Adaptive mode. Toggle the adaptive mode on/off.

Maximum number of triangles. The maximum number of new triangles allowed (can be set to Inf). A default value is calculated based on the current mesh.

Maximum number of refinements. The maximum number of successive refinements attempted.

Triangle selection method. There are two triangle selection methods, described below. You can also supply your own function.

Function parameter. The function parameter allows fine-tuning of the triangle selection methods.
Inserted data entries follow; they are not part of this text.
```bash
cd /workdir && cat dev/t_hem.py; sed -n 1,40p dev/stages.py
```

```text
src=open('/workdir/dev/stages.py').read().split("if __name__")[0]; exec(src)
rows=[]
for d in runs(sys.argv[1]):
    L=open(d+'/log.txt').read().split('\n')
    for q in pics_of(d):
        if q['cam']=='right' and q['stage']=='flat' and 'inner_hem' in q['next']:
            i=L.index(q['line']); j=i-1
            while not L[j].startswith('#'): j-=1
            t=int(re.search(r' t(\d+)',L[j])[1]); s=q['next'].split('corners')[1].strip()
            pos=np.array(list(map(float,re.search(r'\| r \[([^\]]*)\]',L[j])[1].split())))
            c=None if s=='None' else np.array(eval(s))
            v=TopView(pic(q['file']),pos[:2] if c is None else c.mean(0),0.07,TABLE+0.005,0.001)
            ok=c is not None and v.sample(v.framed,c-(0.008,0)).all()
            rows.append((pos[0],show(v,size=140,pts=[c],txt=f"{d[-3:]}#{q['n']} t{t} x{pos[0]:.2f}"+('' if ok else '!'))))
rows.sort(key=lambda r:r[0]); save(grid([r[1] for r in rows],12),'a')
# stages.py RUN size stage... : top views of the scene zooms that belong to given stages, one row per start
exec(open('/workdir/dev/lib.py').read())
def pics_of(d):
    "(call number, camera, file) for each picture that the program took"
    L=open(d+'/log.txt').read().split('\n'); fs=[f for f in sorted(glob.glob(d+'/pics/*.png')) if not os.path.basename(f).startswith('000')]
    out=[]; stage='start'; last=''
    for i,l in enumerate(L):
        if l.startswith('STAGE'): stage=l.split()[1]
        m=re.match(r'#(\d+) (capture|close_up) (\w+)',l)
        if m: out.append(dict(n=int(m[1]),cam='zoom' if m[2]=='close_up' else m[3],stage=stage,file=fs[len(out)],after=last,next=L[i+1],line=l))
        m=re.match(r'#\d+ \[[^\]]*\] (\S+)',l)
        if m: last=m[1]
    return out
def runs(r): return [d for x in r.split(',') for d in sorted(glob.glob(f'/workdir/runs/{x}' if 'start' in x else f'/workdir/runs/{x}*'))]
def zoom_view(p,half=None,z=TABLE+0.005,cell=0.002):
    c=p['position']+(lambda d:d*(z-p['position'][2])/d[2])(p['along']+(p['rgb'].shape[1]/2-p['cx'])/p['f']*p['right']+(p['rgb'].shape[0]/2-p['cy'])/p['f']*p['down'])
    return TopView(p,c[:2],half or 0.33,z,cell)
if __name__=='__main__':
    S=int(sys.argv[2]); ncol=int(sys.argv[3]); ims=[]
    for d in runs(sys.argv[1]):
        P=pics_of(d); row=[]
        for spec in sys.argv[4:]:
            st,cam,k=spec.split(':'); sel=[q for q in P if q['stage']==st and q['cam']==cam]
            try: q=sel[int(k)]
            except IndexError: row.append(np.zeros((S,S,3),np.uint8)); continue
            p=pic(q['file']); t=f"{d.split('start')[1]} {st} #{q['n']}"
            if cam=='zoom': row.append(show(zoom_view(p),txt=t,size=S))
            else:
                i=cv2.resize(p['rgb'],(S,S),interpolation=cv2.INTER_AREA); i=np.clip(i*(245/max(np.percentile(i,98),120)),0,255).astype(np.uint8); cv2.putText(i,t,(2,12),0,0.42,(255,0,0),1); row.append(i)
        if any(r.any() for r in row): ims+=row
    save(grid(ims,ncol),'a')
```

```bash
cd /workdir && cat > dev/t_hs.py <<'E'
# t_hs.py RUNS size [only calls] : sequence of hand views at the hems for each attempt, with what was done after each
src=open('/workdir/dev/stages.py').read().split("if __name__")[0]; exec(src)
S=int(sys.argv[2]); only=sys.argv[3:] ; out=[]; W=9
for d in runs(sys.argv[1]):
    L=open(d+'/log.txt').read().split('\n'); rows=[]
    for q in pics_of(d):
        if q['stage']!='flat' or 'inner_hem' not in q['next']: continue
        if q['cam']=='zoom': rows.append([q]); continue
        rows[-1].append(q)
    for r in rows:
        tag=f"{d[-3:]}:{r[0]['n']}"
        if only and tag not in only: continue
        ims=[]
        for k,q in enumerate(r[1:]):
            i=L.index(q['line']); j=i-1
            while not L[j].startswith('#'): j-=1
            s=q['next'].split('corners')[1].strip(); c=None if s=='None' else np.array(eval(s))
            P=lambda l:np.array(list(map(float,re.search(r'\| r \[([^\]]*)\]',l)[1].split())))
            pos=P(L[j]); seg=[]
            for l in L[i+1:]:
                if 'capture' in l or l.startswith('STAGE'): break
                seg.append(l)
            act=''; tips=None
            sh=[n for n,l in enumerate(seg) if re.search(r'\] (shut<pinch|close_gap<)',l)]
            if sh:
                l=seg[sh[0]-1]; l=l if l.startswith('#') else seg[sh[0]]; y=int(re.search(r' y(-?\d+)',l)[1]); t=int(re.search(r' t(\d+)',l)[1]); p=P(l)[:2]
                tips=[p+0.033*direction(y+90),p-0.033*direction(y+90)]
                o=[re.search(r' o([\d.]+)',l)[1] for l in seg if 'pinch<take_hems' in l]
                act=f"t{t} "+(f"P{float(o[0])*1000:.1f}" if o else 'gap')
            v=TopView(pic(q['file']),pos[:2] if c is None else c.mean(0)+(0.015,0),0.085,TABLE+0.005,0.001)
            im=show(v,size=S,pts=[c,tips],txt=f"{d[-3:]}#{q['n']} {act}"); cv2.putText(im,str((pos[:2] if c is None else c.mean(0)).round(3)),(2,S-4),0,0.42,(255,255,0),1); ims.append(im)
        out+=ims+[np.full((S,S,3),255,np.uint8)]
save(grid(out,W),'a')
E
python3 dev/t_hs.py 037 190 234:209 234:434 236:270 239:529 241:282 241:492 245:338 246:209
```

For the worst triangle method (pdeadworst), it is the fraction of the worst value that is used to determine which triangles to refine. For the relative tolerance method, it is a tolerance parameter that controls how well the solution fits the PDE.

Refinement method. Can be regular or longest. See Specify Mesh Parameters in the PDE Modeler App.

Use nonlinear solver. Toggle the nonlinear solver on/off.

Nonlinear tolerance. Tolerance parameter for the nonlinear solver.

Initial solution. An initial guess. Can be a constant or a function of x and y given as a MATLAB^® expression that can be evaluated on the nodes of the current mesh.

Examples: 1, and exp(x.*y). Optional parameter, defaults to zero.

Jacobian. Jacobian approximation method: fixed (the default), a fixed point iteration, lumped, a “lumped” (diagonal) approximation, or full, the full Jacobian.

Norm. The type of norm used for computing the residual. Enter as energy for an energy norm, or as a real scalar p to give the lp norm. The default is Inf, the infinity (maximum) norm.

Time. A MATLAB vector of times at which a solution to the parabolic PDE should be generated. The relevant time span is dependent on the dynamics of the problem.

Examples: 0:10, and logspace(-2,0,20)

u(t0). The initial value u(t₀) for the parabolic PDE problem The initial value can be a constant or a column vector of values on the nodes of the current mesh.

Relative tolerance. Relative tolerance parameter for the ODE solver that is used for solving the time-dependent part of the parabolic PDE problem.

Absolute tolerance. Absolute tolerance parameter for the ODE solver that is used for solving the time-dependent part of the parabolic PDE problem.

Time. A MATLAB vector of times at which a solution to the hyperbolic PDE should be generated. The relevant time span is dependent on the dynamics of the problem.

Examples: 0:10, and logspace(-2,0,20).

u(t0). The initial value u(t₀) for the hyperbolic PDE problem. The initial value can be a constant or a column vector of values on the nodes of the current mesh.

u'(t0). The initial value $$\dot{u}$$(t₀) for the hyperbolic PDE problem. You can use the same formats as for u(t0).

Relative tolerance. Relative tolerance parameter for the ODE solver that is used for solving the time-dependent part of the hyperbolic PDE problem.

Absolute tolerance. Absolute tolerance parameter for the ODE solver that is used for solving the time-dependent part of the hyperbolic PDE problem.